Dusty looked at Gant. Then he looked down at Barbara. Then up at Gant again.
"So I've failed," he said in a low voice. "I've tried and failed. And I am aware of the fact that Terra will not lose much. That isn't the point. It's just that I, Dusty Britton, am a personal failure. I should like to be able to say that I don't give a damn what other people think, but I can't. I care a lot what other people think, because for the next forty or fifty years or more I've got a living to make, and making a living is a lot easier if the entire world is not convinced that I am a no-goodnik. But then, who am I to stand in the way of galactic progress."
"Dusty, I regret that the rest of your people will not be able to see the thing I am going to show you. Maybe you can describe it when you return. Come with me."
Gant led them from the hall, then to a moving walk that hurled them out and across one of the flamboyant arches between buildings. Here Gant stopped to display his credentials to a man in uniform, and to sign a register that also listed Dusty and Barbara and their home planet Terra.
They went along a corridor that curved gently; through a heavy metal door that opened on response to a signal sequence delivered against a button.
The room inside was vast, truly vast. It was a vertical cylinder and it must have been more than a thousand feet in diameter and three or four hundred feet tall. They stood inside of the door on a narrow metal catwalk that ran completely around the circle, its far side lost in the distance and the dimness, for the room was not lighted from above, but from below.
It was a pleasant glow, a flat, hazy, wispy glow from a gas-like cloud that floated in the room a hundred feet below the catwalk ... a scale model of the galaxy.
It looked like any photographs of one of the galaxies taken through a telescope except that this model was dotted here and there with winking pinpoints and stringed through and through with thin lines that glowed in many colors, some solid colors and some in two-color spirals, like coded wire cable. Here and there were faintly glowing spherical volumes containing many stars, or rectangular volumes confined by planes of faint color-glow. Certain of these clusters were linked with other clusters by the zigzag lines that wound and interwove around and through in a tangled skein.
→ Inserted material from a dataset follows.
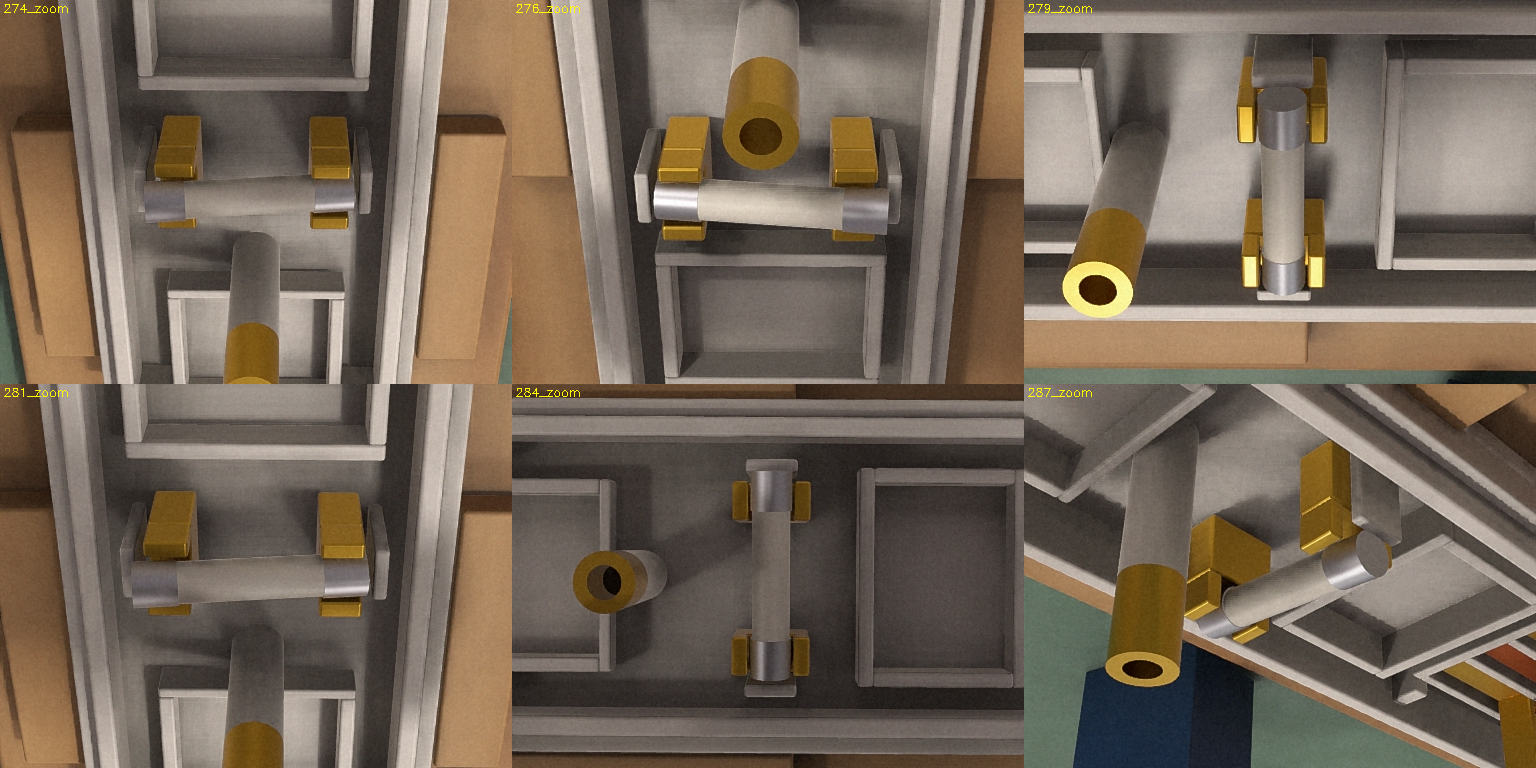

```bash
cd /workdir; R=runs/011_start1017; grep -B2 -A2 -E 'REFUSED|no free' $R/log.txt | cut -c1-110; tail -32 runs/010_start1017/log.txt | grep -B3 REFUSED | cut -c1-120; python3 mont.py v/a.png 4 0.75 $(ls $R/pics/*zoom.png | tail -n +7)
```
Gant Nerley picked up a small cylinder from a rack on the railing of the catwalk. A narrow pencil of light pointed out, and he aimed it towards the center, some five hundred feet out to the middle of the hall. "Marandis," he said. Then he brought the pointer-light across towards them slowly, to stop a hundred feet from their position. "Sol," he said. "The lines are courses surveyed and registered by the various companies, you can gather that the colored stars are our inhabited systems and the volumes register certain clusters. That faint greenish-yellow course that ends out there by Sol is the Transgalactic course set up to reach from Marandis to the Spiral Cluster which lies almost at our feet."